There are many guides for giving feedback. The Center for Creative Leadership developed a feedback technique called Situation-Behavior-Impact (S-B-I).¹ Similar to performance notes, it is simple, direct, and timely. Step 1: Capture the situation (S). Step 2: Describe the behavior (B). Step 3: Deliver the impact (I). For example, I have given the following feedback to many fellows when they are working with the resident: (S) “This morning when you two were finishing the repair, (B) you were talking about the lack of efficiency of the clinic in another hospital. (I) It made me uncomfortable because I believe the patient is the center of attention, and yet this was not a conversation that included him. I also worried that he would become nervous or anxious to hear about problems in a medical facility.” Another conversation could go: (S) “This morning with the patient with the eyelid tumor, (B) you told the patient that you would send the eye surgeon a photo so she could be prepared for the repair, and (I) I noticed the patient’s hands immediately relaxed.”

These are straightforward examples. There are more complicated situations that seem to require longer analysis; however, if we acquire the habit of immediate and specific feedback, there will be less need for more difficult conversations. Situation-Behavior-Impact is about behavior; it is not judgmental of the person, and it leaves room for the recipient to think about what happened without being defensive and to take action to create productive behaviors and improve performance. The Center for Creative Leadership recommends that feedback be framed as an observation, which further diminishes the development of a defensive rejection of the information.¹

Feedback is such an important loop for all of us professionally and personally because it is the mechanism that gives us the opportunity to improve our performance, so why don’t we always hear it in a constructive thought-provoking way? Stone and Heen² point out 3 triggers that escalate rejection of feedback: truth, relationship, and identity. They also can be described as immediate reactions: “You are wrong about your assessment,” “I don’t like you anyway,” and “You’re messing with who I am.” For those of you who want to up your game in any of your professional or personal arenas, Thanks for the Feedback: The Science and Art of Receiving Feedback Well² will open you up to seek out and take in feedback.

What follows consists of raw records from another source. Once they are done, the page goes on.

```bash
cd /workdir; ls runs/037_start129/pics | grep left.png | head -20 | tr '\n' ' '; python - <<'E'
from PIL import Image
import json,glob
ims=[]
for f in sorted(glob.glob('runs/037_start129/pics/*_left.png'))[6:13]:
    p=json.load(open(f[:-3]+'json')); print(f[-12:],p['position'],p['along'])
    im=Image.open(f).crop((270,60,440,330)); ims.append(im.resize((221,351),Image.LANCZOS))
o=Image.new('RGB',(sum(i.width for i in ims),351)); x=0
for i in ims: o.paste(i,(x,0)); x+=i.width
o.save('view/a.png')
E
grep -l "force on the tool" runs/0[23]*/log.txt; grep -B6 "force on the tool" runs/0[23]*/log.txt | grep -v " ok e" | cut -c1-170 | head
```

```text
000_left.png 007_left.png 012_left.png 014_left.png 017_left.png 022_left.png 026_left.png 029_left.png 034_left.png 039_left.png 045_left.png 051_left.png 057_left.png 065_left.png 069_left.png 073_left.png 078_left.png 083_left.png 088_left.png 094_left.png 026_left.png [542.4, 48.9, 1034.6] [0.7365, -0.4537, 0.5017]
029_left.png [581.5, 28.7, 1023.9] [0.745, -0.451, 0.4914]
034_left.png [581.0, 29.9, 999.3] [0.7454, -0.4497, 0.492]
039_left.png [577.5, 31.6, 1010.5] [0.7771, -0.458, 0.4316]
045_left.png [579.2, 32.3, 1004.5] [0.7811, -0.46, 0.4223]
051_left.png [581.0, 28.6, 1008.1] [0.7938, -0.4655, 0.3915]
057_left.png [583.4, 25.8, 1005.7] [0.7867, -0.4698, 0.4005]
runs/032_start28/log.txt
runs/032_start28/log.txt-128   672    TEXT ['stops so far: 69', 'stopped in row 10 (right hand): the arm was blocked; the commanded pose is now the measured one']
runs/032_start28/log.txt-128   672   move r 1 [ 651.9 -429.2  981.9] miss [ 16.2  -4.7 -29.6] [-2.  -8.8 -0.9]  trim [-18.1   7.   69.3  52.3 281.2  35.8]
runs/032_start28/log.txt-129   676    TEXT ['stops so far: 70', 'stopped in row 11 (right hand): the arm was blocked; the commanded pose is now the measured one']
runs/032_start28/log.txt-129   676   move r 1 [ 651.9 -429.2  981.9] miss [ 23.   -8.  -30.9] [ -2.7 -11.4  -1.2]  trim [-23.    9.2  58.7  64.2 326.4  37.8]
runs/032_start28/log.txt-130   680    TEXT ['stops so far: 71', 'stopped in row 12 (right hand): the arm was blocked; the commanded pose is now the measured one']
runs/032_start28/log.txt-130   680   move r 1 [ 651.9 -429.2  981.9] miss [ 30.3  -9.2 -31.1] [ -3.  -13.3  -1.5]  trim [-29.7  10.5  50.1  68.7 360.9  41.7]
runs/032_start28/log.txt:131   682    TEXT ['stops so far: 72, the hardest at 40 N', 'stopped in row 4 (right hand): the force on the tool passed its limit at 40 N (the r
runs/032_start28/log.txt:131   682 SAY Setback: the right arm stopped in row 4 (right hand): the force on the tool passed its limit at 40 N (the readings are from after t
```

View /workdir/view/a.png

Feedback-seeking behavior has been linked to higher job satisfaction, greater creativity on the job, and faster adaptation to change, while negative feedback has been linked to improved job performance.³ Interestingly, it also helps in our personal lives; a husband’s openness to influence and input from his spouse is a key predictor of marital health and stability^.4

In an effort to decrease resistance to hearing feedback, there are proponents of the sandwich technique in which a positive comment is made, then the negative feedback is given, followed by another positive comment. In my experience, this technique does not work. First, you have to give some thought to the appropriate items to bring to the discussion, so the conversation might be delayed long enough to obscure the memory of the details involved in the situations. Second, if you employ it often, the receiver tenses up with the first positive comment, knowing a negative comment will ensue, and so he/she is primed to reject the feedback before it is even offered. Finally, it confuses the priorities for the conversation. However, working over time to give more positive feedback than negative feedback (an average of 4–5 to 1) allows for the development of trust and mutual respect and quiets the urge to immediately reject the negative messages. In my experience, positive feedback is especially effective in creating engagement as well as validating and promoting desirable behaviors. Physicians may have to work deliberately to offer positive feedback because it is more natural for us to diagnose problems than to identify good health.

What impresses me most about the theater culture surrounding notes is that giving and receiving feedback is an expected element of the artistic process. As practitioners, wouldn’t we as well as our patients benefit if the culture of medicine also expected that we were giving each other feedback on a daily basis?